Работа продвигалась медленно, и казалось, что время остановилось, вернее сказать, полностью зависит от того, когда картина будет завершена, и лишь после этого оно (время) продолжит свое движение.
Однако до завершения было далеко.
Напряжение нарастало.
Черная дыра, изображенная на бумаге, как бы затягивала в свои недра, и попытка закончить работу была своего рода сопротивлением этому затягиванию, всасыванию в фиолетовую пустоту.
Дмитрий Александрович от напряжения кусал ручку и даже не заметил, как дошел до стержня. Понял, что произошло, лишь когда паста склеила губы и стало невозможным открыть рот, чтобы возопить от возбуждения и страха. Впрочем, тем самым полностью уподобился медиумам, которые появляются из бездны и не могут ни говорить, ни слышать, ни видеть, но источать великую электрическую энергию.
Тут же побежал к рукомойнику и принялся отмывать лицо, испытывая при этом крайнюю дурноту от терпкого химического запаха ядовитой чернильной пасты, которая вместе с водой стекала в раковину.
В ту минуту, когда почувствовал этот химический запах на запертых устах, испугался даже не смерти от бытового отравления, а того, что не сможет выкрикнуть в разверзшую перед ним пустоту заранее приготовленную мантру:
Вымерли все на «я», на «я», на «я», на «я», на «я»…
Вымерли все, вымерли, вымерли, вымерли, вымерли, вымерли…
На «я», на «я», на «я», на «я», на «я», на «я», на «я»…
Все, все, все, все, все, все, все…
Вымерли, вымерли, вымерли, вымерли, вымерли…
Все вымерли, вымерли…
Я
Я один остался
Один-одинешенек.
Из книги Д. А. Пригова «Живите в Москве»: «Однажды, оставшись один в классе, я долго искоса поглядывал на чернильницу, укрепленную в специально для нее образованном отверстии в парте.
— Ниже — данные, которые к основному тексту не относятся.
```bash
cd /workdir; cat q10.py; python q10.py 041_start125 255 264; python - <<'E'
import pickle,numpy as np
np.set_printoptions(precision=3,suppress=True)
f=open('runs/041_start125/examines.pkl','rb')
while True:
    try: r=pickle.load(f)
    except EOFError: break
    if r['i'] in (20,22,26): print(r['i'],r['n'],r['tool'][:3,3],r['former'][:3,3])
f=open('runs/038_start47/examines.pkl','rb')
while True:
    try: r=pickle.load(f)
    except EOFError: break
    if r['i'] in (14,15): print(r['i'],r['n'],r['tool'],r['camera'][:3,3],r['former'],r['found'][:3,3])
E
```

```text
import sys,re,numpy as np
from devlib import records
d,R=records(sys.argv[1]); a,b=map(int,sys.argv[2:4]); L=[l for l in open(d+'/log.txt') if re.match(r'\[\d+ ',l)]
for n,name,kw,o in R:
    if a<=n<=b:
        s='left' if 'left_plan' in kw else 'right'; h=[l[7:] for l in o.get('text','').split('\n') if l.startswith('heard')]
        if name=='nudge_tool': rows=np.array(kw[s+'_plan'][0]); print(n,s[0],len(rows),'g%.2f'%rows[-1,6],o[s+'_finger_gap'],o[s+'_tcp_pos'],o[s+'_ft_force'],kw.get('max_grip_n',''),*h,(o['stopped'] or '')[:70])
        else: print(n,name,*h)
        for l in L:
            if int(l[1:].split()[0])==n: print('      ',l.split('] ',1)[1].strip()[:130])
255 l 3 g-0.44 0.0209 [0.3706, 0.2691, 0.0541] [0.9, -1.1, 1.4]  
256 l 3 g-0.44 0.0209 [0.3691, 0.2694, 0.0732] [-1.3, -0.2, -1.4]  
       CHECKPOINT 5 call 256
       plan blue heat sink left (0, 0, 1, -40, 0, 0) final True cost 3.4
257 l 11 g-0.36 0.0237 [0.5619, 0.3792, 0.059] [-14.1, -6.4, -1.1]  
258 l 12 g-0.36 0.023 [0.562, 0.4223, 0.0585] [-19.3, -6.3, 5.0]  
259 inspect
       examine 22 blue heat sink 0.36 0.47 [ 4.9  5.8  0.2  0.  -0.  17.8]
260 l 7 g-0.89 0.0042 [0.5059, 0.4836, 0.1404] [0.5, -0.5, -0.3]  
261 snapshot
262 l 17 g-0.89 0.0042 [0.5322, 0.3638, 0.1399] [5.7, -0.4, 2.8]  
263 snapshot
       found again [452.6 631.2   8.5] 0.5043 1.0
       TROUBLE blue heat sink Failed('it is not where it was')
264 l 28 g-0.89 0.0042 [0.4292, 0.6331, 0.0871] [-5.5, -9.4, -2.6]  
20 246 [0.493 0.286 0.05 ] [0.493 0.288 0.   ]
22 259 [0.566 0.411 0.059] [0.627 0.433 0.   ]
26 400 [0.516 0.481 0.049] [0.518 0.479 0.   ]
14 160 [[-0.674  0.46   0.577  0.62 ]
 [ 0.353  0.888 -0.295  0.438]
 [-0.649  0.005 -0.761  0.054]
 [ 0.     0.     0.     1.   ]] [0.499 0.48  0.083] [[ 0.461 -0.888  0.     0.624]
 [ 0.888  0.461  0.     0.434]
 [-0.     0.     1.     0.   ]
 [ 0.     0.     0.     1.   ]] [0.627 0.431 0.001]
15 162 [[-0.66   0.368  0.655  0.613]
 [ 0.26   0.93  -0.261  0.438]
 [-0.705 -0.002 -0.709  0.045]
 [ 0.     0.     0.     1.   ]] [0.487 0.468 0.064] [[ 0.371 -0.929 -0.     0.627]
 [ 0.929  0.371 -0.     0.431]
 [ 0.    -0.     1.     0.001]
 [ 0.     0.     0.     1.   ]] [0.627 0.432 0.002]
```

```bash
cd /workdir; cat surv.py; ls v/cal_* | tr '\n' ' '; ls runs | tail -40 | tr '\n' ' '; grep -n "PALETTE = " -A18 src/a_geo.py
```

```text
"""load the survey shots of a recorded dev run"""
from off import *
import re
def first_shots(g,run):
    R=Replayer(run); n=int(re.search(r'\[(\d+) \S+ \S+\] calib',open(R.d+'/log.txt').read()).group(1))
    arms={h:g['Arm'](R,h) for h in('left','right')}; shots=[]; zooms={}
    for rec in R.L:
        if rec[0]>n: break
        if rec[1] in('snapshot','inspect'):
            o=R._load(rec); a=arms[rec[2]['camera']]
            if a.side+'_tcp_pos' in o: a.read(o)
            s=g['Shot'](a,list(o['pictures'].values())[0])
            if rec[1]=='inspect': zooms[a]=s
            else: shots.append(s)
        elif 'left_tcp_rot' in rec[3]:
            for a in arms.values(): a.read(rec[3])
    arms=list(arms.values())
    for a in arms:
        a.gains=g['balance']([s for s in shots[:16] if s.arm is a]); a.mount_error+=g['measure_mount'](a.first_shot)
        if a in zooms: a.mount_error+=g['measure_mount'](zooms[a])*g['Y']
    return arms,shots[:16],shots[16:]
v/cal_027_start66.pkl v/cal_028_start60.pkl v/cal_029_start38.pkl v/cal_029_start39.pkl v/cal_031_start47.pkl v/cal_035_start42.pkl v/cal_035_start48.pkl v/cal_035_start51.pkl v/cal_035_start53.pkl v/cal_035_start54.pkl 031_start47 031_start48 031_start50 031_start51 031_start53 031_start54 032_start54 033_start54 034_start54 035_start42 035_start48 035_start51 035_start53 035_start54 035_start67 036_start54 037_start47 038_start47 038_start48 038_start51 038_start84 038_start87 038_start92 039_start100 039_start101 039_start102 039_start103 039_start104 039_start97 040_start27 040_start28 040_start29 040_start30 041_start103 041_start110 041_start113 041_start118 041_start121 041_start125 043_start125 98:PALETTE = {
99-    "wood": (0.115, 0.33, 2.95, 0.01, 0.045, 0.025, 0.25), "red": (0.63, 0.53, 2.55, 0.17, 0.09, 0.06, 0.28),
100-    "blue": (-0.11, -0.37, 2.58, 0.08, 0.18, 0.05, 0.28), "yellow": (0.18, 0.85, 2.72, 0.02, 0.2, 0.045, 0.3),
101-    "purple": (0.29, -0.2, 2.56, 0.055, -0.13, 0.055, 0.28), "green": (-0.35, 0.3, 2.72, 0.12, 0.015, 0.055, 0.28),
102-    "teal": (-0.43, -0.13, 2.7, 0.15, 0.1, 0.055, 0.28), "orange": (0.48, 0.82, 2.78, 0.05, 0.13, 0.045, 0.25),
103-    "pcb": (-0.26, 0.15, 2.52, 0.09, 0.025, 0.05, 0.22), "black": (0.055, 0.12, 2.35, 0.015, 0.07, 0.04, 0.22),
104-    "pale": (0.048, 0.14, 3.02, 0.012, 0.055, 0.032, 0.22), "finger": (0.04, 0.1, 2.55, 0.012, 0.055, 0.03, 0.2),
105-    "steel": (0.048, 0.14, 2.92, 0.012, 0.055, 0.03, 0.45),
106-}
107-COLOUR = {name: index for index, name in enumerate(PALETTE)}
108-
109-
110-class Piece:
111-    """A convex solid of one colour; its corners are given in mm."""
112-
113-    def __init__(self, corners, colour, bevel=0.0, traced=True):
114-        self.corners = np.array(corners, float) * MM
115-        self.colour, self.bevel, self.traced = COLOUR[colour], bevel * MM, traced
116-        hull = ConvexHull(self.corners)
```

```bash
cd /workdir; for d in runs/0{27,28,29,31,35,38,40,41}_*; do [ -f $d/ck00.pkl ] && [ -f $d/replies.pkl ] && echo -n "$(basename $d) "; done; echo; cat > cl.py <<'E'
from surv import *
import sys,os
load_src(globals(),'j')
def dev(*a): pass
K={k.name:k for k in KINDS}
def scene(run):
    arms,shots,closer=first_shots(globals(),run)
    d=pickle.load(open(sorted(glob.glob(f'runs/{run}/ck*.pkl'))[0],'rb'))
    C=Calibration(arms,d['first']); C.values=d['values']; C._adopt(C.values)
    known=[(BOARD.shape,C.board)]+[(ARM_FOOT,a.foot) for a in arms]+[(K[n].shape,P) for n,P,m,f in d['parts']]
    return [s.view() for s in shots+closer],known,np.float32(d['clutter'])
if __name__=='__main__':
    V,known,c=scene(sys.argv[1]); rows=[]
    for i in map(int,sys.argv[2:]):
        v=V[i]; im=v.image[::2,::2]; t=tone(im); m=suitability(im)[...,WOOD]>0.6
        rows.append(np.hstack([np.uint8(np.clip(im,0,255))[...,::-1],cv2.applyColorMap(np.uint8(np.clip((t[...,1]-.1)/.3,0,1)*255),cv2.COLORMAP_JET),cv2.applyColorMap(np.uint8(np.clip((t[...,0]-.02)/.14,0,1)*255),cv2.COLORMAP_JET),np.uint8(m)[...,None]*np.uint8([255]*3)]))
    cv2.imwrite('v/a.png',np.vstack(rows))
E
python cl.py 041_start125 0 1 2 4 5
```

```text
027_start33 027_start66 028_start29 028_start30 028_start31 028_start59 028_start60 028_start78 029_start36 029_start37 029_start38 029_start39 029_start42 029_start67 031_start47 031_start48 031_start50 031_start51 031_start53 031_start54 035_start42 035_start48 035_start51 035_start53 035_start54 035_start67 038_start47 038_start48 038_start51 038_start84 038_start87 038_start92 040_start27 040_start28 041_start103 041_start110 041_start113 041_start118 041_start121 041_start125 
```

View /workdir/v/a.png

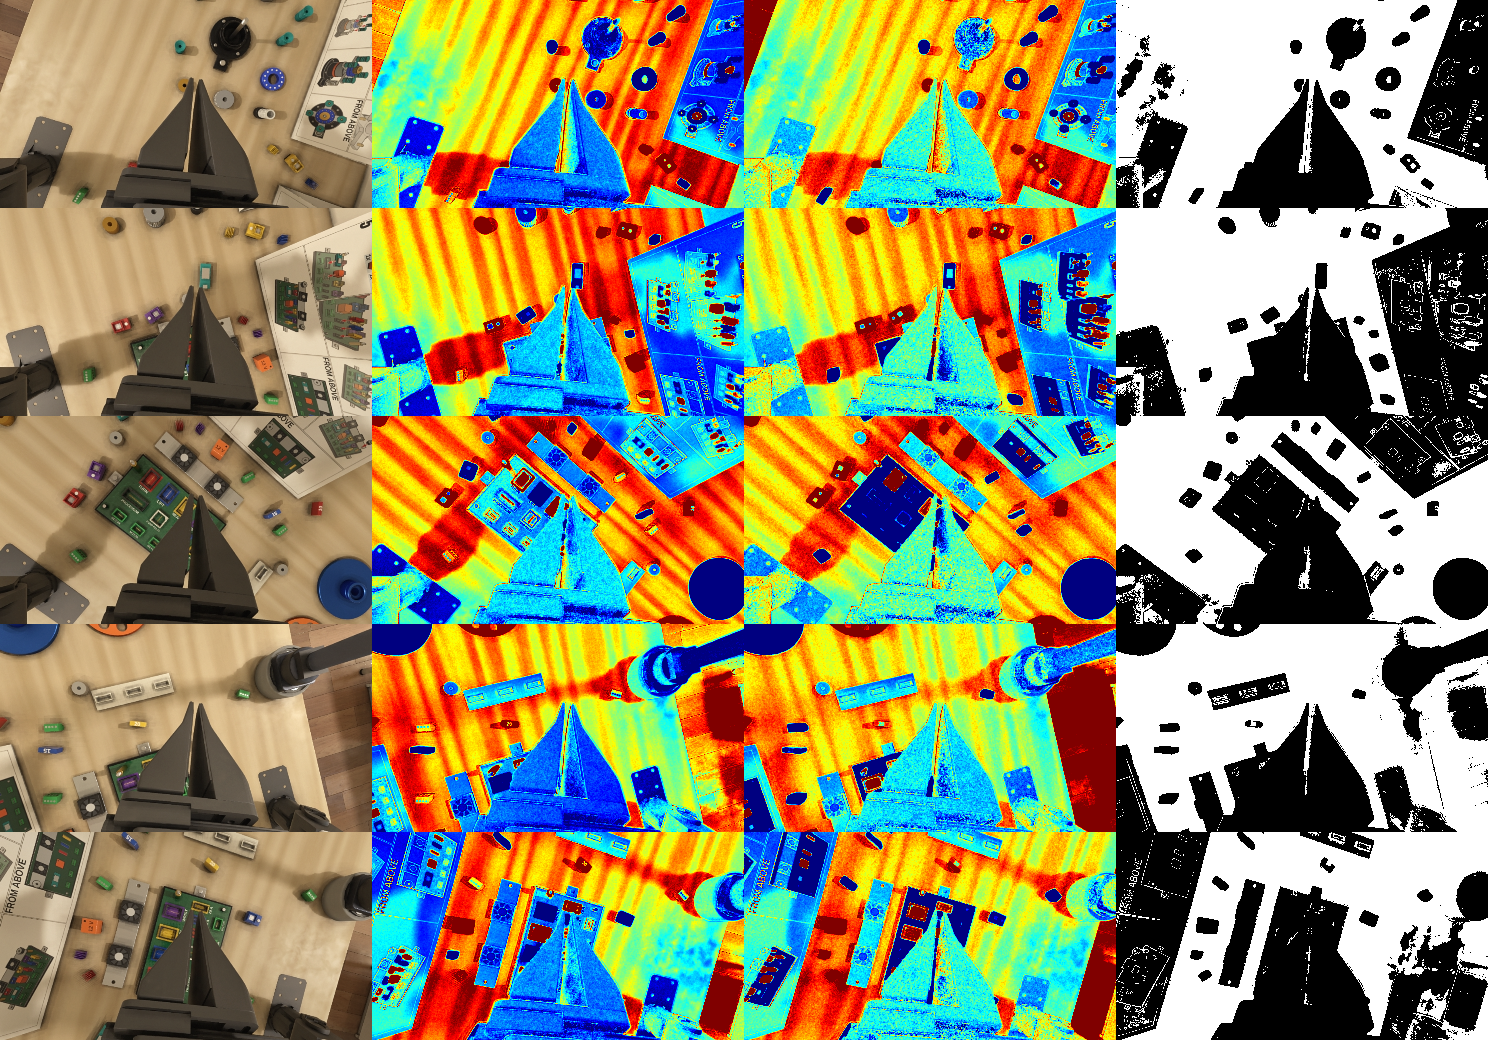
Незаметно для самого себя я каким-то неведомым способом, даже не передвигая ног, словно подплывая, вернее придвигаемый самим сдвигавшимся в том направлении пространством, стал приближаться к ней. В невменяемом состоянии плавным движением правой руки я вынул чернильницу из ее логова и опрокинул в себя… Я взвыл и стал биться об пол, выблевывая из себя отвратительную лиловую жидкость… Какими-то рывками меня вынесли в коридор, понесли на спине вдоль него, по лестнице вниз, на нижний этаж, в вестибюль уже опустевшей школы… Из меня лезла кровавая пена и густая желчь, неравномерно раскрашенные лиловыми разводами… С тех пор один взгляд на чернила, даже воспоминания о них моментально передергивают меня».
2007 год
Дмитрий Александрович подходит к рукомойнику, снимает рубашку и начинает умываться до пояса холодной водой, от которой вздрагивают мышцы спины и живота.